Hmmm - I accidentally deleted a lot of comments, which have now been restored (hence the suspiciously tight temporal clustering). To answer points I previously dealt with:

- Rob, checking the paper again, it looks like the experiment was a mix of real robots and simulations. Presumably the simulations were used to scale the experiment up to the 100 groups of 10 robots.

- James, 11.2% of the robots emitted light more than 50% of the time - so the population includes those who are doing it by chance, but also some that were always emitting light near food.

- Matt, I hadn't actually seen the previous reports before writing this piece. They're two separate papers though published by the same authors, one in Current Biology two years ago and one in PNAS now. Will check to see what's progressed since then

- Everyone else - the experiments are still in their infancy, so no plans yet on looking at group selection, sexual selection or so forth. But please, keep your wishlist coming.

Wouldn't it be more realistic if, instead of choosing the 200 best robots, you choose all the robots whos number of points exceed a predefined limit? This limit would represent death. Of course then you should let the number of point slowly dwindle, forcing the robots to eat good food.
This, perhaps, more closely represents the actual situation of all species, wanting to eat to prevent them from dying (wanting to score, to prevent the number of points falling beneath the limit) and only the living mating and producing offspring.

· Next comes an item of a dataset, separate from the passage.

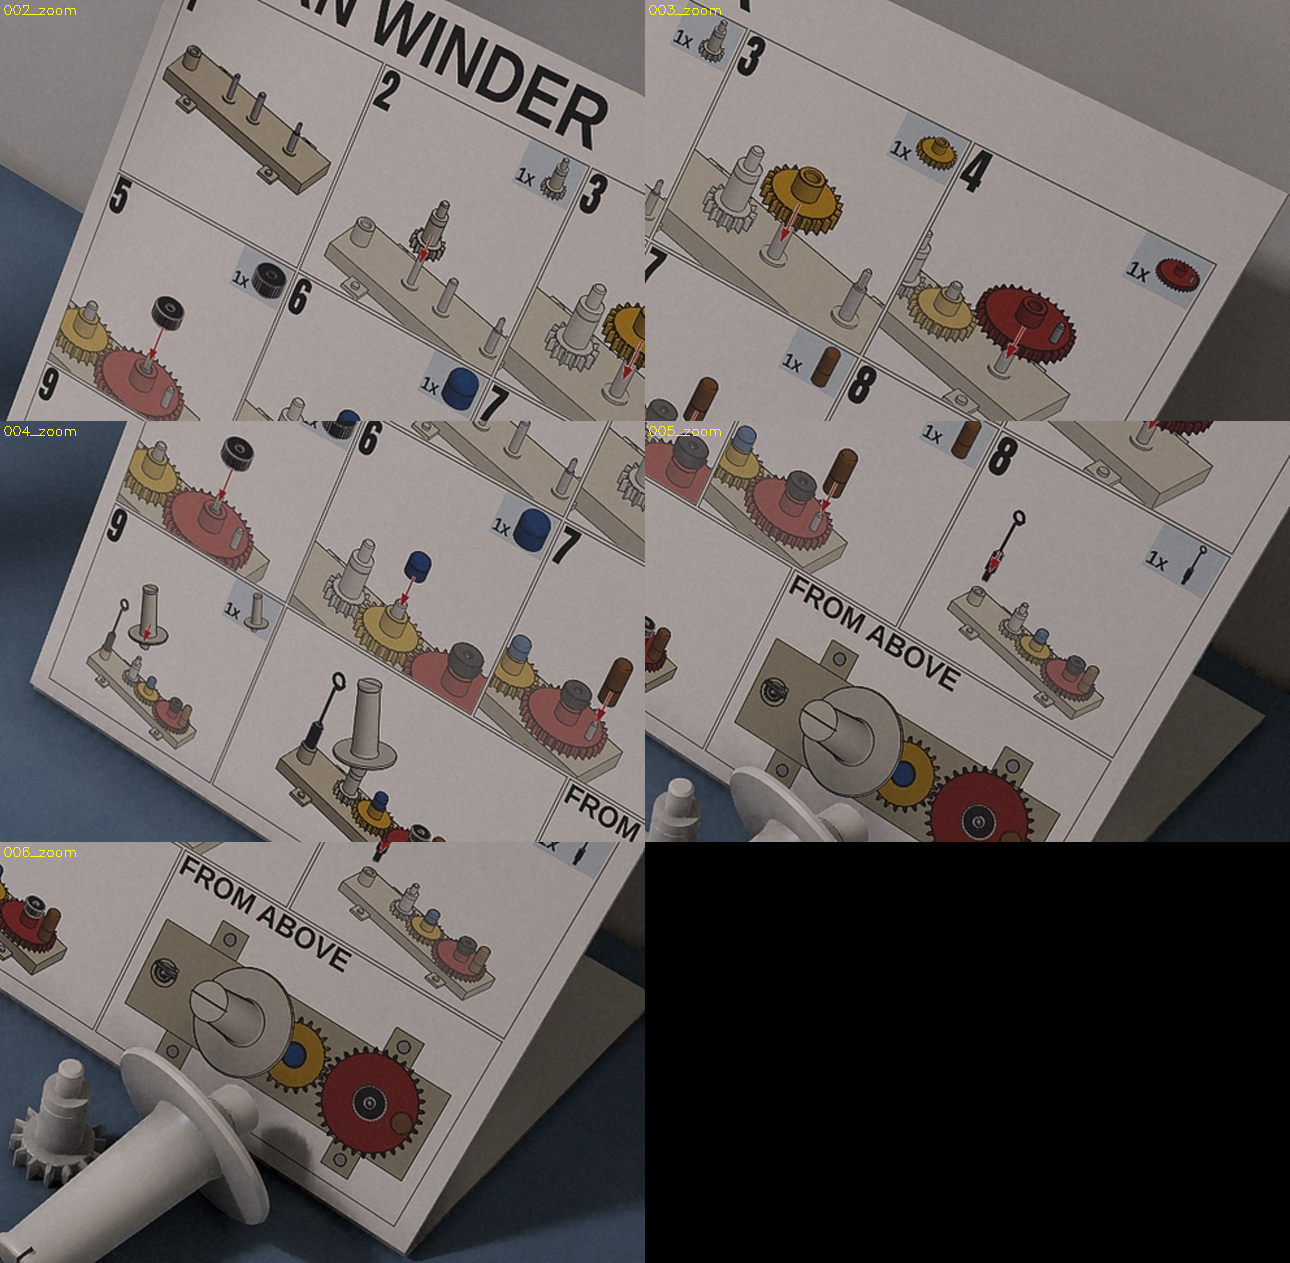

The man most directly responsible is Miles Bennet Dyson.

By bobmighty (not verified) on 21 Aug 2009 #permalink

we must kill miles dyson.

I can't seem to find thae actual scientific paper:
* The DOI given (10.1073/pnas.0903152106) doesn't resolve
(http://dx.doi.org says it doesn't exist).
* google scholar "Mitri Floreano Keller robot evolve" finds
other papers by the same authors, but nothing in PNAS in 2009.
* The (very slow!) PNAS website's search engine finds no articles
with authors Mitra and Keller, Floreano and Keller, or Mitra
and Floreano (I searched on pairs of authors, rather than all 3,
in case one of the names was misspelled).

Can anyone provide a citation, correct DOI, or (best of all)
online link to the paper?

By Jonathan Thornburg (not verified) on 22 Aug 2009 #permalink

It's the right DOI. Try again in a week.

PNAS, really annoyingly, often leave a gap of up to two weeks between lifting the press embargo on their papers and actually bothering to publish the damn things.